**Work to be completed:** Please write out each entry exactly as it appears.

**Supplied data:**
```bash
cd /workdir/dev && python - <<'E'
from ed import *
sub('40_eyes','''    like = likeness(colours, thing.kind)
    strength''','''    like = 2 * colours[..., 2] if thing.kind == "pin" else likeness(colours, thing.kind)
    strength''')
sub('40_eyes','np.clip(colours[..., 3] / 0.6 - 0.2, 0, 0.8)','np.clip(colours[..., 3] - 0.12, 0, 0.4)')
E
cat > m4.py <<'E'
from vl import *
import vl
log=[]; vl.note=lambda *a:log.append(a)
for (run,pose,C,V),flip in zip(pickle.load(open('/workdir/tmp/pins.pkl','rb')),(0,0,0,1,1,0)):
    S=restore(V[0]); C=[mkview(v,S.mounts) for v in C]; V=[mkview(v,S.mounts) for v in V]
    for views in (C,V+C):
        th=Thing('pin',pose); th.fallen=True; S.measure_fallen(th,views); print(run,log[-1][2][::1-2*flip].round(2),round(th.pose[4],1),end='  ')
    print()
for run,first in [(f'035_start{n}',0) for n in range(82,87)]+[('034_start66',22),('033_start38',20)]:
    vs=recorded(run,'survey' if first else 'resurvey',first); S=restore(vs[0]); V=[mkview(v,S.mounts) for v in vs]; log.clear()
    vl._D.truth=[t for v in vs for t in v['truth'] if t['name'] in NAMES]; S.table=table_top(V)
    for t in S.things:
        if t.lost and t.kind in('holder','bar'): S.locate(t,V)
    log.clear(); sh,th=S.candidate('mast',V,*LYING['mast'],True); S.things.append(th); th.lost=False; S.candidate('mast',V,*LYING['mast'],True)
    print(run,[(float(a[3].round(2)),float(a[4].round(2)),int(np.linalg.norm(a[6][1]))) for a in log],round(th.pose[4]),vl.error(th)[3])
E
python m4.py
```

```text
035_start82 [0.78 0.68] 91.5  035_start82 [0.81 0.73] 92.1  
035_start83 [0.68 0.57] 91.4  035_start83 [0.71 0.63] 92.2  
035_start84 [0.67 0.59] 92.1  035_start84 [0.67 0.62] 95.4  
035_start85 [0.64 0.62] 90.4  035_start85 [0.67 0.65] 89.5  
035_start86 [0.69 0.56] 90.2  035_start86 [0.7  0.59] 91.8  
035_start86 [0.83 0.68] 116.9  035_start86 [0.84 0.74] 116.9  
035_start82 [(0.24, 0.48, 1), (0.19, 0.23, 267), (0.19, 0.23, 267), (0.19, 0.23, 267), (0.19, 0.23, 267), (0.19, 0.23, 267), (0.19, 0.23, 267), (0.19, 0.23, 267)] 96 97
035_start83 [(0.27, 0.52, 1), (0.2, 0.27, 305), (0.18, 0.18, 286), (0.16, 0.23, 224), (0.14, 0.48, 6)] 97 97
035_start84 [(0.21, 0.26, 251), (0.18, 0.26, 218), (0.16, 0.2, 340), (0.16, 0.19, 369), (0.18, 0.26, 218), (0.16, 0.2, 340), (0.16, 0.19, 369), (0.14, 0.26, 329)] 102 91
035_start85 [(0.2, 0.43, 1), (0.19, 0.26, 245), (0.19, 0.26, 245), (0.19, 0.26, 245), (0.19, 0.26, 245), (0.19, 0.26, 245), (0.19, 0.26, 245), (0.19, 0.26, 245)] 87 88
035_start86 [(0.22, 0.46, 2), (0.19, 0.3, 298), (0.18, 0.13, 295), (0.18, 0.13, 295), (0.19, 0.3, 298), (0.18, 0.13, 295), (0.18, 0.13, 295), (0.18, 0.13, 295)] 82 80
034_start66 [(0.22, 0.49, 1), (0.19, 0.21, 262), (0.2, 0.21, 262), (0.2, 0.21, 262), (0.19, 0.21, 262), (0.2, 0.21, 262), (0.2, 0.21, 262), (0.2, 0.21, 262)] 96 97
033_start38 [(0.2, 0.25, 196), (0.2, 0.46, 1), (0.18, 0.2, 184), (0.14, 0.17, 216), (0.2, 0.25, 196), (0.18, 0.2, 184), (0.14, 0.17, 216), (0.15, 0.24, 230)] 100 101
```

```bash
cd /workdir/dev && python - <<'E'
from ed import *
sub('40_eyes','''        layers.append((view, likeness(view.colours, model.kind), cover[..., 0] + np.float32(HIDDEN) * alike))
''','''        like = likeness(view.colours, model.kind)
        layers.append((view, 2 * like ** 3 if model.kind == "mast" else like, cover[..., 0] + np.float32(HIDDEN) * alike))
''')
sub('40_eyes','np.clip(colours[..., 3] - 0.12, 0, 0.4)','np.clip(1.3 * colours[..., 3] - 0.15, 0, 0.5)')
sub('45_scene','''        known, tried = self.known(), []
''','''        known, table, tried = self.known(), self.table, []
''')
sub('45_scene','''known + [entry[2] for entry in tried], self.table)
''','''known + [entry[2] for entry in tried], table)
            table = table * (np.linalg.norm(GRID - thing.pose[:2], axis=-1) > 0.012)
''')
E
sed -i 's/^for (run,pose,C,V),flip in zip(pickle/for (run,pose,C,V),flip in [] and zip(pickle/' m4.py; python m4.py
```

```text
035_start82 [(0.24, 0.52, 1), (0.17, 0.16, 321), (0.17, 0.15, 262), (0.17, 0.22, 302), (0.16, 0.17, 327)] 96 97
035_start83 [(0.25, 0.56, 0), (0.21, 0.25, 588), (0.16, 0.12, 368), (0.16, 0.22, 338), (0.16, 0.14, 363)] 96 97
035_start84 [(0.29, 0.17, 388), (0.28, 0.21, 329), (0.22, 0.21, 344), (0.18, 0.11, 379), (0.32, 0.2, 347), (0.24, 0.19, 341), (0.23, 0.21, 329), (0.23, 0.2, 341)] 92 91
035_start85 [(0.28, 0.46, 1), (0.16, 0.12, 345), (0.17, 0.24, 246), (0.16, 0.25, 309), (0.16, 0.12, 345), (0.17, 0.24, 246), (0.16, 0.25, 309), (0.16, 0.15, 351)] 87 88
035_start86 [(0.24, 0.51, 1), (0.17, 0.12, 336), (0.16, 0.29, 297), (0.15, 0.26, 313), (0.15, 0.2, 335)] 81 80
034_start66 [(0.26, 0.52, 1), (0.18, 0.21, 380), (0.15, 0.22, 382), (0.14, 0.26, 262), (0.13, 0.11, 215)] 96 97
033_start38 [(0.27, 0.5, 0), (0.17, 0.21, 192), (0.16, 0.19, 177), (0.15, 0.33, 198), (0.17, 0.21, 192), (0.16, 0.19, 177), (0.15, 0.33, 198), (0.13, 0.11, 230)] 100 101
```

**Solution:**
```bash
cd /workdir/dev && python - <<'E'
from ed import *
sub('40_eyes','''    like = likeness(colours, thing.kind)
    strength''','''    like = 2 * colours[..., 2] if thing.kind == "pin" else likeness(colours, thing.kind)
    strength''')
sub('40_eyes','np.clip(colours[..., 3] / 0.6 - 0.2, 0, 0.8)','np.clip(colours[..., 3] - 0.12, 0, 0.4)')
E
cat > m4.py <<'E'
from vl import *
import vl
log=[]; vl.note=lambda *a:log.append(a)
for (run,pose,C,V),flip in zip(pickle.load(open('/workdir/tmp/pins.pkl','rb')),(0,0,0,1,1,0)):
    S=restore(V[0]); C=[mkview(v,S.mounts) for v in C]; V=[mkview(v,S.mounts) for v in V]
    for views in (C,V+C):
        th=Thing('pin',pose); th.fallen=True; S.measure_fallen(th,views); print(run,log[-1][2][::1-2*flip].round(2),round(th.pose[4],1),end='  ')
    print()
for run,first in [(f'035_start{n}',0) for n in range(82,87)]+[('034_start66',22),('033_start38',20)]:
    vs=recorded(run,'survey' if first else 'resurvey',first); S=restore(vs[0]); V=[mkview(v,S.mounts) for v in vs]; log.clear()
    vl._D.truth=[t for v in vs for t in v['truth'] if t['name'] in NAMES]; S.table=table_top(V)
    for t in S.things:
        if t.lost and t.kind in('holder','bar'): S.locate(t,V)
    log.clear(); sh,th=S.candidate('mast',V,*LYING['mast'],True); S.things.append(th); th.lost=False; S.candidate('mast',V,*LYING['mast'],True)
    print(run,[(float(a[3].round(2)),float(a[4].round(2)),int(np.linalg.norm(a[6][1]))) for a in log],round(th.pose[4]),vl.error(th)[3])
E
python m4.py
```

```text
035_start82 [0.78 0.68] 91.5  035_start82 [0.81 0.73] 92.1  
035_start83 [0.68 0.57] 91.4  035_start83 [0.71 0.63] 92.2  
035_start84 [0.67 0.59] 92.1  035_start84 [0.67 0.62] 95.4  
035_start85 [0.64 0.62] 90.4  035_start85 [0.67 0.65] 89.5  
035_start86 [0.69 0.56] 90.2  035_start86 [0.7  0.59] 91.8  
035_start86 [0.83 0.68] 116.9  035_start86 [0.84 0.74] 116.9  
035_start82 [(0.24, 0.48, 1), (0.19, 0.23, 267), (0.19, 0.23, 267), (0.19, 0.23, 267), (0.19, 0.23, 267), (0.19, 0.23, 267), (0.19, 0.23, 267), (0.19, 0.23, 267)] 96 97
035_start83 [(0.27, 0.52, 1), (0.2, 0.27, 305), (0.18, 0.18, 286), (0.16, 0.23, 224), (0.14, 0.48, 6)] 97 97
035_start84 [(0.21, 0.26, 251), (0.18, 0.26, 218), (0.16, 0.2, 340), (0.16, 0.19, 369), (0.18, 0.26, 218), (0.16, 0.2, 340), (0.16, 0.19, 369), (0.14, 0.26, 329)] 102 91
035_start85 [(0.2, 0.43, 1), (0.19, 0.26, 245), (0.19, 0.26, 245), (0.19, 0.26, 245), (0.19, 0.26, 245), (0.19, 0.26, 245), (0.19, 0.26, 245), (0.19, 0.26, 245)] 87 88
035_start86 [(0.22, 0.46, 2), (0.19, 0.3, 298), (0.18, 0.13, 295), (0.18, 0.13, 295), (0.19, 0.3, 298), (0.18, 0.13, 295), (0.18, 0.13, 295), (0.18, 0.13, 295)] 82 80
034_start66 [(0.22, 0.49, 1), (0.19, 0.21, 262), (0.2, 0.21, 262), (0.2, 0.21, 262), (0.19, 0.21, 262), (0.2, 0.21, 262), (0.2, 0.21, 262), (0.2, 0.21, 262)] 96 97
033_start38 [(0.2, 0.25, 196), (0.2, 0.46, 1), (0.18, 0.2, 184), (0.14, 0.17, 216), (0.2, 0.25, 196), (0.18, 0.2, 184), (0.14, 0.17, 216), (0.15, 0.24, 230)] 100 101
```

```bash
cd /workdir/dev && python - <<'E'
from ed import *
sub('40_eyes','''        layers.append((view, likeness(view.colours, model.kind), cover[..., 0] + np.float32(HIDDEN) * alike))
''','''        like = likeness(view.colours, model.kind)
        layers.append((view, 2 * like ** 3 if model.kind == "mast" else like, cover[..., 0] + np.float32(HIDDEN) * alike))
''')
sub('40_eyes','np.clip(colours[..., 3] - 0.12, 0, 0.4)','np.clip(1.3 * colours[..., 3] - 0.15, 0, 0.5)')
sub('45_scene','''        known, tried = self.known(), []
''','''        known, table, tried = self.known(), self.table, []
''')
sub('45_scene','''known + [entry[2] for entry in tried], self.table)
''','''known + [entry[2] for entry in tried], table)
            table = table * (np.linalg.norm(GRID - thing.pose[:2], axis=-1) > 0.012)
''')
E
sed -i 's/^for (run,pose,C,V),flip in zip(pickle/for (run,pose,C,V),flip in [] and zip(pickle/' m4.py; python m4.py
```

```text
035_start82 [(0.24, 0.52, 1), (0.17, 0.16, 321), (0.17, 0.15, 262), (0.17, 0.22, 302), (0.16, 0.17, 327)] 96 97
035_start83 [(0.25, 0.56, 0), (0.21, 0.25, 588), (0.16, 0.12, 368), (0.16, 0.22, 338), (0.16, 0.14, 363)] 96 97
035_start84 [(0.29, 0.17, 388), (0.28, 0.21, 329), (0.22, 0.21, 344), (0.18, 0.11, 379), (0.32, 0.2, 347), (0.24, 0.19, 341), (0.23, 0.21, 329), (0.23, 0.2, 341)] 92 91
035_start85 [(0.28, 0.46, 1), (0.16, 0.12, 345), (0.17, 0.24, 246), (0.16, 0.25, 309), (0.16, 0.12, 345), (0.17, 0.24, 246), (0.16, 0.25, 309), (0.16, 0.15, 351)] 87 88
035_start86 [(0.24, 0.51, 1), (0.17, 0.12, 336), (0.16, 0.29, 297), (0.15, 0.26, 313), (0.15, 0.2, 335)] 81 80
034_start66 [(0.26, 0.52, 1), (0.18, 0.21, 380), (0.15, 0.22, 382), (0.14, 0.26, 262), (0.13, 0.11, 215)] 96 97
033_start38 [(0.27, 0.5, 0), (0.17, 0.21, 192), (0.16, 0.19, 177), (0.15, 0.33, 198), (0.17, 0.21, 192), (0.16, 0.19, 177), (0.15, 0.33, 198), (0.13, 0.11, 230)] 100 101
```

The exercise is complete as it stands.